Opinion
No. 03-3195.
Submitted: June 4, 2004.
Filed: June 10, 2004.
Appeal from the United States District Court for the District of Nebraska.
Before MORRIS SHEPPARD ARNOLD, FAGG, and SMITH, Circuit Judges.
Rayvell Vann challenges the sentence the district court imposed upon his guilty plea to conspiring to commit bank fraud, in violation of 18 U.S.C. § 371 and 1344. On appeal, his counsel has moved to withdraw and has filed a brief under Anders v. California, 386 U.S. 738 (1967).
The Honorable Joseph F. Bataillon, United States District Judge for the District of Nebraska.
At sentencing, over Vann's objection, the district court added 3 levels to Vann's offense level for being a manager or supervisor of criminal activity involving 5 or more participants. See U.S.S.G. § 3B1.1(b). Vann's total offense level of 18 resulted in a Guidelines imprisonment range of 57-71 months. After granting the government's substantial-assistance downward-departure motion, the district court sentenced Vann to 36 months imprisonment and 5 years supervised release, and ordered him to pay restitution.
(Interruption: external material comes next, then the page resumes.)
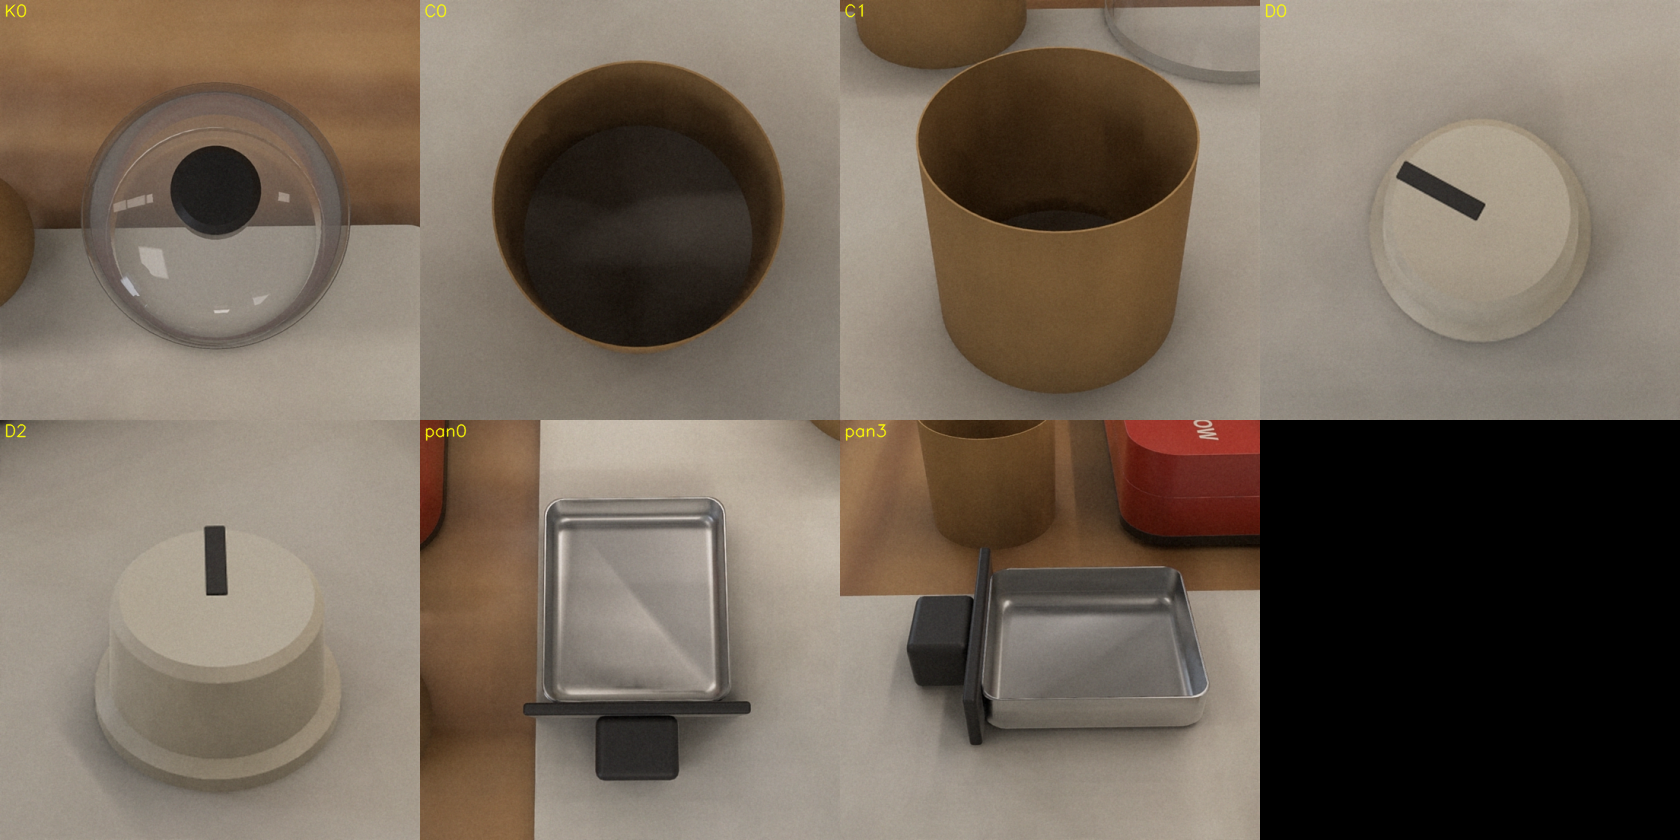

On appeal Vann argues that the district court erroneously applied the aggravating-role enhancement.
We conclude that the issue is unreviewable, however, because Vann's departure sentence is below the applicable Guidelines range, with or without the enhancement. See United States v. Baker, 64 F.3d 439, 441 (8th Cir. 1995) (challenge to enhancement unreviewable where defendant received sentence below applicable Guidelines range with or without enhancement); United States v. Wyatt, 26 F.3d 863, 864 (8th Cir. 1994) (per curiam) (challenge to enhancement unreviewable where sentence was downward departure from Guidelines range that would have resulted if defendant had prevailed); United States v. Dutcher, 8 F.3d 11, 12-13 (8th Cir. 1993) (extent of downward departure unreviewable regardless of district court's reasons for refraining from departing further; rejecting argument that allegedly erroneous Guidelines "starting point" caused court to depart insufficiently).
Having found no nonfrivolous issues after reviewing the record independently under Penson v. Ohio, 488 U.S. 75 (1988), we affirm. We also grant counsel's motion to withdraw.